だからこそ―― なにを代償にしても死なせたくない! 
「私の名前を持つ剣。そう――名を持つ剣よ!」  一気に叫び、腰にさげた剣に手を添える。 
 否定される前に、震える手で剣を抜き、フリックに押しつけようとした。 
 戦士の村の人間に。まだ名前のついた剣を持たない人間に。自分の名のついた剣を渡すことの重大さと、エゴを、痛いほど理解している。 
 あまりの事に目を見開いたフリックの瞳が痛い。 
「―― これをっ!つか、えば…!」 
 異常に緊張し過ぎて、声がもつれる。手も震えた。 
 その手に、ふいに、フリックの手が重ねられた。 
「―― 意味が分かってていってるんだな?」 
「分かってるわ」 
「―― それでも死ぬなと?」 
「―― 死なないで!」 
 一息に叫ぶ。 
 自分でも分からない、激情の全てをこの言葉に託した。そして、彼を睨みあげる。 
 微かにフリックは目を細めた。 
 そして――目に痛いほど鮮やかに、笑った。 
「その名を背負って一生を生きよう」 
 涼やかな声。 
 そして、フリックの手がオデッサの手をどけ、彼女の腰に下げらえた剣を、鮮やかに抜き去る。 
 一瞬、刀身が光った。 
 まるで未来をみせるかのごとく、鮮やかに綺麗に―― そして儚く。 
 オデッサの見詰める先でフリックは走り出した。 
 指示された通り、隠れているのが最善なのだ。 
 だから、隠れようと動きながら。 
 オデッサは確かに聞いた。 
「我が剣、オデッサの名にかけて!」 
 ―― 凛と叫んだ、彼の声を。 
 鬨の声が、高く高く、響いている。 
 それを確認して、オデッサは僅かに微笑んでいた。 
 あの凄まじく長く感じた時間のあと、返り血と、それ以上に彼自身の血に染まりながらも、なんとか迎えに来たフリックの手を取り、解放軍と合流したのだ。 
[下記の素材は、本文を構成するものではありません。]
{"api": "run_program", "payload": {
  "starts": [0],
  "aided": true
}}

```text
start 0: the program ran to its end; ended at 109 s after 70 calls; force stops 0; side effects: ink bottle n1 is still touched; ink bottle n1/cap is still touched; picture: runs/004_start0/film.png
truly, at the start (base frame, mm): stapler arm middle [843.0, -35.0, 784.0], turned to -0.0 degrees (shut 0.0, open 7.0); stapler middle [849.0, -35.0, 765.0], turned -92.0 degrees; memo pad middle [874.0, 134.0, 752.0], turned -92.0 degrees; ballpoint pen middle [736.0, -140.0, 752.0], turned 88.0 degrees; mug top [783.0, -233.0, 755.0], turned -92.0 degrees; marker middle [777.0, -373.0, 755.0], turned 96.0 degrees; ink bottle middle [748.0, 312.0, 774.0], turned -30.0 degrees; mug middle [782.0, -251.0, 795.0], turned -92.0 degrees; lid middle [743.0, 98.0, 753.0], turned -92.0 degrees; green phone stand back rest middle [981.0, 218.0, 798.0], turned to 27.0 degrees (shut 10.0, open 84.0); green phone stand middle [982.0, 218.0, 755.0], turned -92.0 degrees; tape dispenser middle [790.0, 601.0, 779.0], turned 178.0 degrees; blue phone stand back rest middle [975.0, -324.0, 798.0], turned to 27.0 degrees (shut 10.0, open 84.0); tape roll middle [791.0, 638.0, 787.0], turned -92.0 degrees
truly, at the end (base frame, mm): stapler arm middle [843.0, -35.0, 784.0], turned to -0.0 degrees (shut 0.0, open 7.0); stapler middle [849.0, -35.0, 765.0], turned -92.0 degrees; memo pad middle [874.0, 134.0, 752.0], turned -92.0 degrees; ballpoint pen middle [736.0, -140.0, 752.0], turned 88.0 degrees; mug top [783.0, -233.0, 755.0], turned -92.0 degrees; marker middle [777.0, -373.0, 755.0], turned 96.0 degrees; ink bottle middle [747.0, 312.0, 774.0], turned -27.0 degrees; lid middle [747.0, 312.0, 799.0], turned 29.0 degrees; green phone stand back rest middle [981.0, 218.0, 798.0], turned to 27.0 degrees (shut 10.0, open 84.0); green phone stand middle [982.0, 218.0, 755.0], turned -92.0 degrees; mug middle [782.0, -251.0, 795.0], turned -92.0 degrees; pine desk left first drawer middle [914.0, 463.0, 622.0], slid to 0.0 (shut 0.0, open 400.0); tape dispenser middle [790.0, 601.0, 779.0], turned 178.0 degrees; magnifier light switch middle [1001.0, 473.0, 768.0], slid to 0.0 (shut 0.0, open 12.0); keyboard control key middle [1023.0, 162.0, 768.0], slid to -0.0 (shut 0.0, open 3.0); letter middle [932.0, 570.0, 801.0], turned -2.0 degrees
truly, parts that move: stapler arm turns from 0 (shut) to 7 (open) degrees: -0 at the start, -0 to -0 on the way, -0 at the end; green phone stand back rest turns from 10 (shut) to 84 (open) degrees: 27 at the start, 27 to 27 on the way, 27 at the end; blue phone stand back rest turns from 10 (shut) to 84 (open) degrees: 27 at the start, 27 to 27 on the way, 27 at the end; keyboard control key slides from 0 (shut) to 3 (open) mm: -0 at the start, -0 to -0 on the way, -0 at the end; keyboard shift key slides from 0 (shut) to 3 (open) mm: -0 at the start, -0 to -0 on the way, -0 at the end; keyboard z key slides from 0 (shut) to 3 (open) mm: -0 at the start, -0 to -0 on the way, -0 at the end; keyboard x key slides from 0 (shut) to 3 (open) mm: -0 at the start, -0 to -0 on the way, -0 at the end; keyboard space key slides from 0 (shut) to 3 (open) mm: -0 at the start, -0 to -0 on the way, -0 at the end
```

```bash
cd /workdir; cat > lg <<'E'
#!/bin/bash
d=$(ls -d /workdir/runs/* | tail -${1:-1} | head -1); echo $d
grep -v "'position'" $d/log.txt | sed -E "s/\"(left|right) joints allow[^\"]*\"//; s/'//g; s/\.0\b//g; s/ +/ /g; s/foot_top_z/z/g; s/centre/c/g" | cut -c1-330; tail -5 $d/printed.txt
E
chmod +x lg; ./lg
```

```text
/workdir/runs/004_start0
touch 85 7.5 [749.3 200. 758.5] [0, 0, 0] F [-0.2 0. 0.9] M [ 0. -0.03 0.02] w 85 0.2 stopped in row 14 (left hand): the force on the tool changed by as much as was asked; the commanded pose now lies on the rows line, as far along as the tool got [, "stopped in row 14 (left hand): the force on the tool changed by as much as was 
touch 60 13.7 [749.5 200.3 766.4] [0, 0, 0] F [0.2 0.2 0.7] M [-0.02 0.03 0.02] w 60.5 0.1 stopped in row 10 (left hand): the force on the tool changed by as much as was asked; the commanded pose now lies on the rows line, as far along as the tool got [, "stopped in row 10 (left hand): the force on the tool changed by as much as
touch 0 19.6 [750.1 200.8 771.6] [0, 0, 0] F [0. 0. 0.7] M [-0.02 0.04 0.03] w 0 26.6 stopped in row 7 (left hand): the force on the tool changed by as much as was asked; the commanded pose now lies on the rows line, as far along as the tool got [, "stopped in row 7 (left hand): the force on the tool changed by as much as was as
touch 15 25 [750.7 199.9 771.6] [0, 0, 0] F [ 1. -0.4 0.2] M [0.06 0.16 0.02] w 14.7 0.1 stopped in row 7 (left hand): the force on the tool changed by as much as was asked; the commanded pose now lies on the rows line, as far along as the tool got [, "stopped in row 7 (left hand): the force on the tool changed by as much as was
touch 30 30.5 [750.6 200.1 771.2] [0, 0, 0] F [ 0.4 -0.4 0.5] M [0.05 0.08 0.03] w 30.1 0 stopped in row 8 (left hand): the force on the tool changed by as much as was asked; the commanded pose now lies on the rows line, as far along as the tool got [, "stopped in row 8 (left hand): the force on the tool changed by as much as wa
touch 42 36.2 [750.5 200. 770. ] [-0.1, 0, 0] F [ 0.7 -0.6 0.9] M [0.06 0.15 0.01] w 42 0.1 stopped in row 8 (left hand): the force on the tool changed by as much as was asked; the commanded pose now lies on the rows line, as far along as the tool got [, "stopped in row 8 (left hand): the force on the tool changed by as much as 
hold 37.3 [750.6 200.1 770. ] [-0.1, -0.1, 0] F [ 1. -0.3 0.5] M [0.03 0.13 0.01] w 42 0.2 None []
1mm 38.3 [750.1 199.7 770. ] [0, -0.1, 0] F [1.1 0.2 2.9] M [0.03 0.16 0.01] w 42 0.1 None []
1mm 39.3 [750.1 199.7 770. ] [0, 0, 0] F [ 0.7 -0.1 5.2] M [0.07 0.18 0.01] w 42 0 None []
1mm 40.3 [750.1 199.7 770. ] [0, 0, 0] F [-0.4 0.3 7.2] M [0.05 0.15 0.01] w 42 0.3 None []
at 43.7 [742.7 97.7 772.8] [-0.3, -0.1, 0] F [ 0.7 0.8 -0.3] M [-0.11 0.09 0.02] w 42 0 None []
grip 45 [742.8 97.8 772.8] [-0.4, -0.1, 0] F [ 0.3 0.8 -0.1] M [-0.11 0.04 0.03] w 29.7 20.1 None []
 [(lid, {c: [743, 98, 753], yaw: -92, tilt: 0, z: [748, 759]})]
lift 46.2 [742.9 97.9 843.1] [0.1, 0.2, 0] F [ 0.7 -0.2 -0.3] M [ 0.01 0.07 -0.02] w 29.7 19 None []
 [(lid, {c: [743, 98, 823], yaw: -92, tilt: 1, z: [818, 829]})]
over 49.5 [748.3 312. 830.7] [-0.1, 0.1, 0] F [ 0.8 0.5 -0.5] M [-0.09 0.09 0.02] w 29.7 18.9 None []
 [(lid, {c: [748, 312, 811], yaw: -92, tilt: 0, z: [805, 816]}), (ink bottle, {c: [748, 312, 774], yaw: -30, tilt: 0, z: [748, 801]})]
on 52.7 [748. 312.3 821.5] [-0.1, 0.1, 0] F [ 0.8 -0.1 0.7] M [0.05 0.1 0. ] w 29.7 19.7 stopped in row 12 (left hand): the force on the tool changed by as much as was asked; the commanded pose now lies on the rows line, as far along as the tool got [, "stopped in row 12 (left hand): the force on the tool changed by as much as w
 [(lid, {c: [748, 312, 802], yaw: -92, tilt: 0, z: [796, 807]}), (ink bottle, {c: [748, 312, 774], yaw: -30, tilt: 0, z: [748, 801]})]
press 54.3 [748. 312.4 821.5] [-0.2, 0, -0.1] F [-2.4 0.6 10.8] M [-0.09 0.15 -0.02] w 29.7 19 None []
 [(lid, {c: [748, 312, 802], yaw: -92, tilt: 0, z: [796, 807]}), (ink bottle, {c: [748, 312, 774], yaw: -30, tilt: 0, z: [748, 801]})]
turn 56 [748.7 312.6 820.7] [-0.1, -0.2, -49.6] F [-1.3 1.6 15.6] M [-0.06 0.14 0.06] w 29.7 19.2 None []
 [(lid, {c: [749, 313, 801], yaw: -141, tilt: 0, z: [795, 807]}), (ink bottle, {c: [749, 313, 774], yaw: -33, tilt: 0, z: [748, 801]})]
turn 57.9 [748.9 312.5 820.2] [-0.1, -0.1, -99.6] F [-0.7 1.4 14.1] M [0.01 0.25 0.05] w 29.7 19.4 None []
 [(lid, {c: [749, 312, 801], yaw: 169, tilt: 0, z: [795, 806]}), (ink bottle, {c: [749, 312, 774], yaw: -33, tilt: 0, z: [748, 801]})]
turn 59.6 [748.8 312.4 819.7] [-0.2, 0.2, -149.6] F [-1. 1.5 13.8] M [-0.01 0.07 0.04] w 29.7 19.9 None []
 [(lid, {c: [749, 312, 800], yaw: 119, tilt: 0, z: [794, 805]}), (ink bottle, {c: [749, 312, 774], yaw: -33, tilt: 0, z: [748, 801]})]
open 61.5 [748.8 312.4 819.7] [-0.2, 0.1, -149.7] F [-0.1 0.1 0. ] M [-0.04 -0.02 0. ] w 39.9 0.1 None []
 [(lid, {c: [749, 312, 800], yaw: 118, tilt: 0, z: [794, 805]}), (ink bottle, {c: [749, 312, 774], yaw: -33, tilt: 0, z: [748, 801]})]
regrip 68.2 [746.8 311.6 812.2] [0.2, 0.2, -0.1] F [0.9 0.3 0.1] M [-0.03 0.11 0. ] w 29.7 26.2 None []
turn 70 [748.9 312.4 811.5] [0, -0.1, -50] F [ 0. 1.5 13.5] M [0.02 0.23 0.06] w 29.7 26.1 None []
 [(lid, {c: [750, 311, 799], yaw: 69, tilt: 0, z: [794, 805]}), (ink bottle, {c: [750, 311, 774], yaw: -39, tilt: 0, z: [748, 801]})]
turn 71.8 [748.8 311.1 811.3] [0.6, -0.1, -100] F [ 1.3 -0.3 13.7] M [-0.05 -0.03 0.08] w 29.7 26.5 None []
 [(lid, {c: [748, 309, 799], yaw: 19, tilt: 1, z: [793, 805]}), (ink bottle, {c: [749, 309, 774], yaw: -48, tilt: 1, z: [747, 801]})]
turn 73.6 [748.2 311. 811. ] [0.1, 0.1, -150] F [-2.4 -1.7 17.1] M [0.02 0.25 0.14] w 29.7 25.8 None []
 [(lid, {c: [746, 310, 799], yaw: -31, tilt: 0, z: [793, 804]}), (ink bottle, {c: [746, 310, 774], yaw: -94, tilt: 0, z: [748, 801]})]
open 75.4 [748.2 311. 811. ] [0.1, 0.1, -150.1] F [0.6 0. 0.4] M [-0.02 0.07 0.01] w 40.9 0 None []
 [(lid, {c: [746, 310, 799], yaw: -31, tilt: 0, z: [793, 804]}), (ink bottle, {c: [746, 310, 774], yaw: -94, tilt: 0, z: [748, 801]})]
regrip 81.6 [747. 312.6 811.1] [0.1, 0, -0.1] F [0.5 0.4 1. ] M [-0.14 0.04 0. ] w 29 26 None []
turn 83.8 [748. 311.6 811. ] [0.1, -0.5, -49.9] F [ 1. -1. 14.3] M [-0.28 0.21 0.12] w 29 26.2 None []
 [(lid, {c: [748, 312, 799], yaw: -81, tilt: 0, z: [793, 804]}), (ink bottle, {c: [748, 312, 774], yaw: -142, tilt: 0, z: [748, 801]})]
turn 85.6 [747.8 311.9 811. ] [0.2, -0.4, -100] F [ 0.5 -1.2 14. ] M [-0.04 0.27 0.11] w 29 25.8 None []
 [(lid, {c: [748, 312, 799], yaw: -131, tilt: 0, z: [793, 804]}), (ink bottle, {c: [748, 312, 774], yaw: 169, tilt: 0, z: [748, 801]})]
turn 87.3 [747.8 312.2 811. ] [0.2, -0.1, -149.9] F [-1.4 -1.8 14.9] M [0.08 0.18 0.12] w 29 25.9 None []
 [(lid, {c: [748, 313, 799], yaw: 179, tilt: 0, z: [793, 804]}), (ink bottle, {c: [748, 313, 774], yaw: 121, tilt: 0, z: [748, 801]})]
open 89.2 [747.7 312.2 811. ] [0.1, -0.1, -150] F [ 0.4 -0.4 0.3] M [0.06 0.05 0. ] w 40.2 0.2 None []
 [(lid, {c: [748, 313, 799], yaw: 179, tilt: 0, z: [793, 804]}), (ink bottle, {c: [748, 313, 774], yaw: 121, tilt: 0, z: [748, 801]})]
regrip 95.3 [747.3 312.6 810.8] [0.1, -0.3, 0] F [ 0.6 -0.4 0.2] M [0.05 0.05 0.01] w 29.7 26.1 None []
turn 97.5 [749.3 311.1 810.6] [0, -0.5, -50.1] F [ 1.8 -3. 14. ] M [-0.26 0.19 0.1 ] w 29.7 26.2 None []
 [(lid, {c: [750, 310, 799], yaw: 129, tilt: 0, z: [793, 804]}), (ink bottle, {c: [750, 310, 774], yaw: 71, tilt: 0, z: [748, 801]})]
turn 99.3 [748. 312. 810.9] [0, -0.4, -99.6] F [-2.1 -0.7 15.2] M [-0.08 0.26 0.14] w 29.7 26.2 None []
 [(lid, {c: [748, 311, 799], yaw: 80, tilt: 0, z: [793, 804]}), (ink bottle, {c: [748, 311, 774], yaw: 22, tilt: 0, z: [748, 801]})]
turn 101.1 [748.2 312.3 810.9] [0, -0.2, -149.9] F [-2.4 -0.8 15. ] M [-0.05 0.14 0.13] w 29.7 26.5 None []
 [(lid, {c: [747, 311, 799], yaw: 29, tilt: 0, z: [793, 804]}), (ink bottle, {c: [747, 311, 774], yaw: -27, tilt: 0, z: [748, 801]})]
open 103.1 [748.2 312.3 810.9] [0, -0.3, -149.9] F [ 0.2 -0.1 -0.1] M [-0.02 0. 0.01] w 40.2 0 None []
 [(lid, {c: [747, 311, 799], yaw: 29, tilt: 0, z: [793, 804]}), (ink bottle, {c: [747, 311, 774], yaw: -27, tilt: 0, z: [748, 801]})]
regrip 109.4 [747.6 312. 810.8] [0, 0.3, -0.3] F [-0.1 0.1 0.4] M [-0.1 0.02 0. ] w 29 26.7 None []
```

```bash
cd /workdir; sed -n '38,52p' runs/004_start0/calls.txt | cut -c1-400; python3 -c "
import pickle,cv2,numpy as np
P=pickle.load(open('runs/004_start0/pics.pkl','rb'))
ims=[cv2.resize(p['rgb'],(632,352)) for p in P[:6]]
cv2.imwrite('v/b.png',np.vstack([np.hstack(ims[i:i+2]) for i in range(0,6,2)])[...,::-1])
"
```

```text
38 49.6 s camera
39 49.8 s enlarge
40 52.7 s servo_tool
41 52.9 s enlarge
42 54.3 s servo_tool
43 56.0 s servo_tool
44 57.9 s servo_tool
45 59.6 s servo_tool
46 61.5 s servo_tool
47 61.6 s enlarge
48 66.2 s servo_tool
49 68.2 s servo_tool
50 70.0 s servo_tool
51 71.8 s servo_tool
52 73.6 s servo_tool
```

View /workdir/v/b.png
 ―― 無事、ハンフリー達も逃げていてくれるだろう。 
 鬨の声が。 
 なぜかオデッサには、子供の産声のように聞こえてならなかった。 
「―― 解放運動が……本当の意味で解放軍になった、きっと今日が始まりの日なんだわ」 
 静かに、呟く。 
 フリックは、合流したと同時に倒れ、眠っている。 
 オデッサは彼を一台だけの馬車にいれ、その頭部を守ってやる為に、膝を貸した。 
「―― ありがとう」 
 そして、そっと囁き微笑んでいた。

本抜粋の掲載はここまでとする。